Sitarski joined J.P. Morgan in Nov. 2007, beginning on the financial institution aspect. He entered the securities portion of the enterprise as a monetary advisor affiliate in 2010 and have become an advisor two years later.

By the top of his time on the financial institution, Sitarski was a personal shopper advisor. In accordance with the grievance, the financial institution referred a whole lot of its shoppers to Sitarski for him to pitch funding alternatives. The financial institution didn’t count on Sitarski to chilly name for shoppers. 

Via his employment, Sitarski allegedly may entry what J.P. Morgan deemed confidential data in shopper information, together with “shopper identification, handle, phone numbers, transactional historical past, tax data, private monetary knowledge, banking data and funding goals.” In addition they claimed all of Sitraski’s contacts in his advisory enterprise had been pre-existing financial institution shoppers referred or assigned to him.

J.P. Morgan additionally alleged Sitarski signed a number of non-solicitation agreements throughout his tenure, barring him from soliciting shoppers for one 12 months after his employment at J.P. Morgan ended. The contracts demanded Sitarski not use or retain the financial institution’s confidential data if he resigned.
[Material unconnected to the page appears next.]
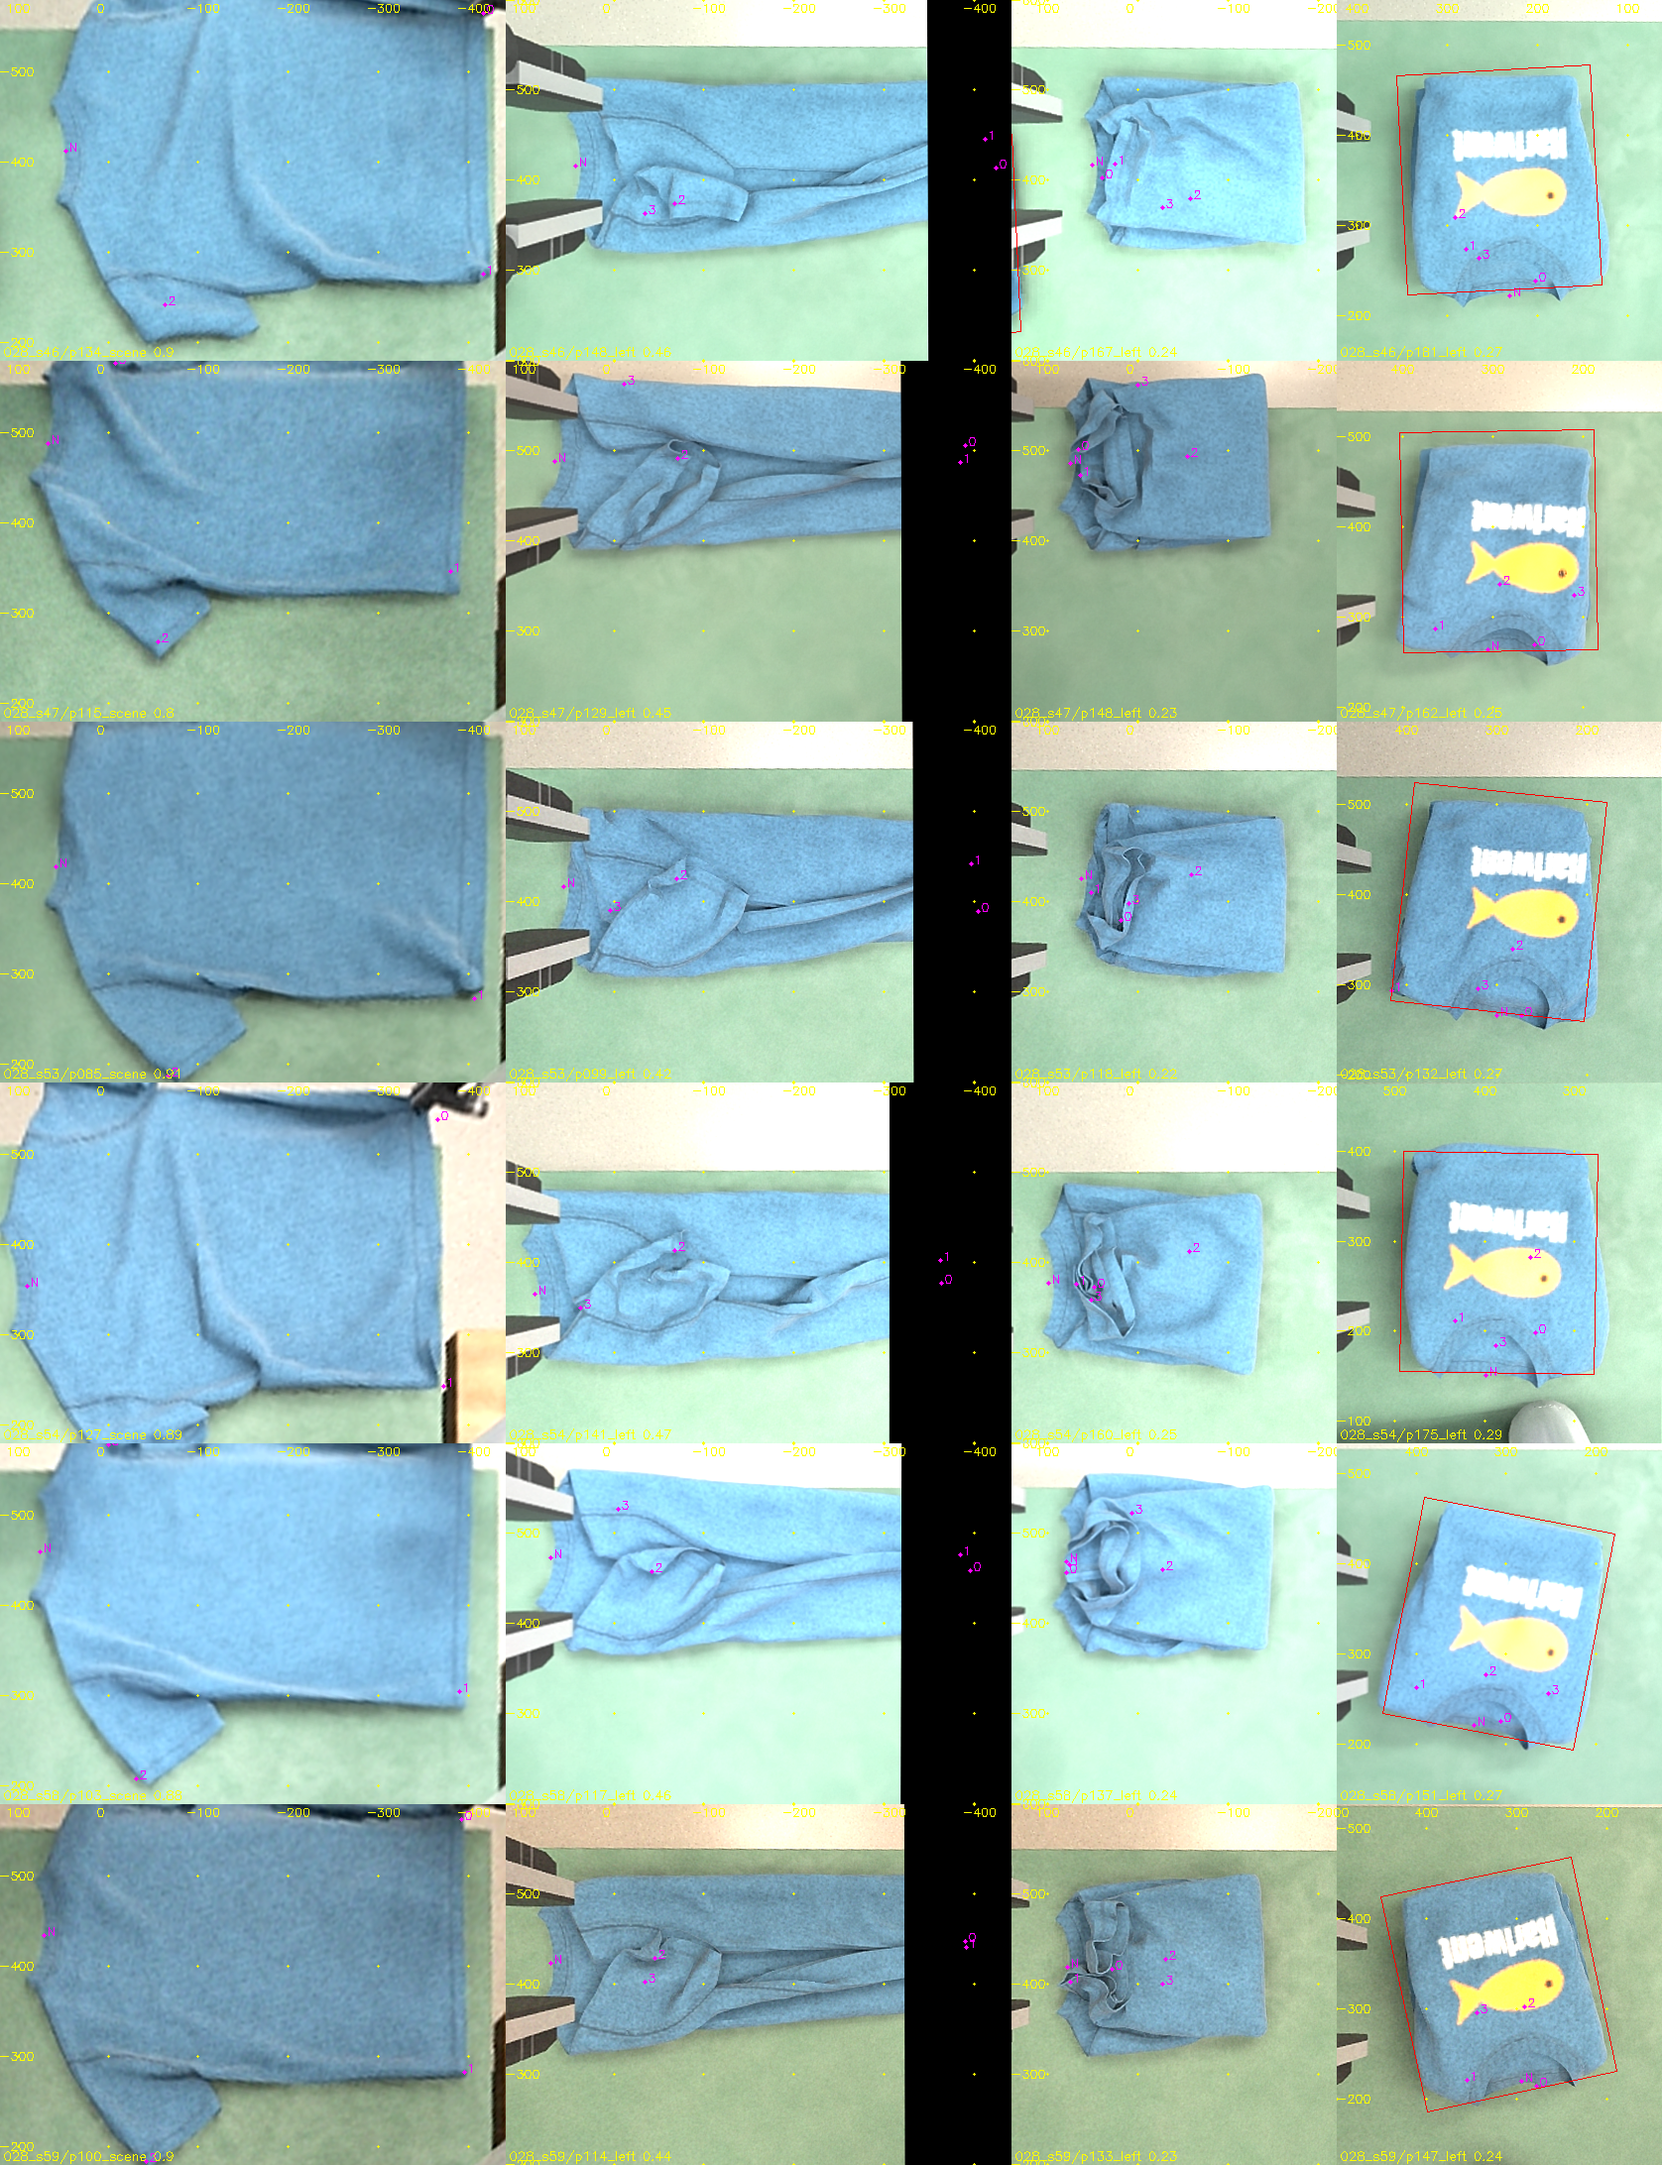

The Sitarski swimsuit isn’t the primary time J.P. Morgan accused a former advisor of breaking their agreements. In January, J.P. Morgan sued Nader Joseph Al-Mooshi, a former financial institution department advisor who’d departed for Kestra the earlier fall. The financial institution accused him of bleeding the financial institution of $40 million in belongings by soliciting financial institution clients and utilizing proprietary shopper data. 

Final fall, J.P. Morgan leveled comparable allegations towards Daniel Sutton, a Fla.-based advisor who left the financial institution for Commonwealth.

J.P. Morgan beforehand said that financial institution department advisors like Sitarski, al-Mooshi and Sutton don’t fall underneath the protections of the Protocol for Dealer Recruiting, established in 2004 to supply advisors larger flexibility (and fewer authorized jeopardy) when soliciting shoppers after transferring between wealth administration companies. 

The financial institution claims these protections solely prolong in-house to registered reps within the J.P. Morgan Advisors division with the titles “wealth advisor” or “wealth companion.”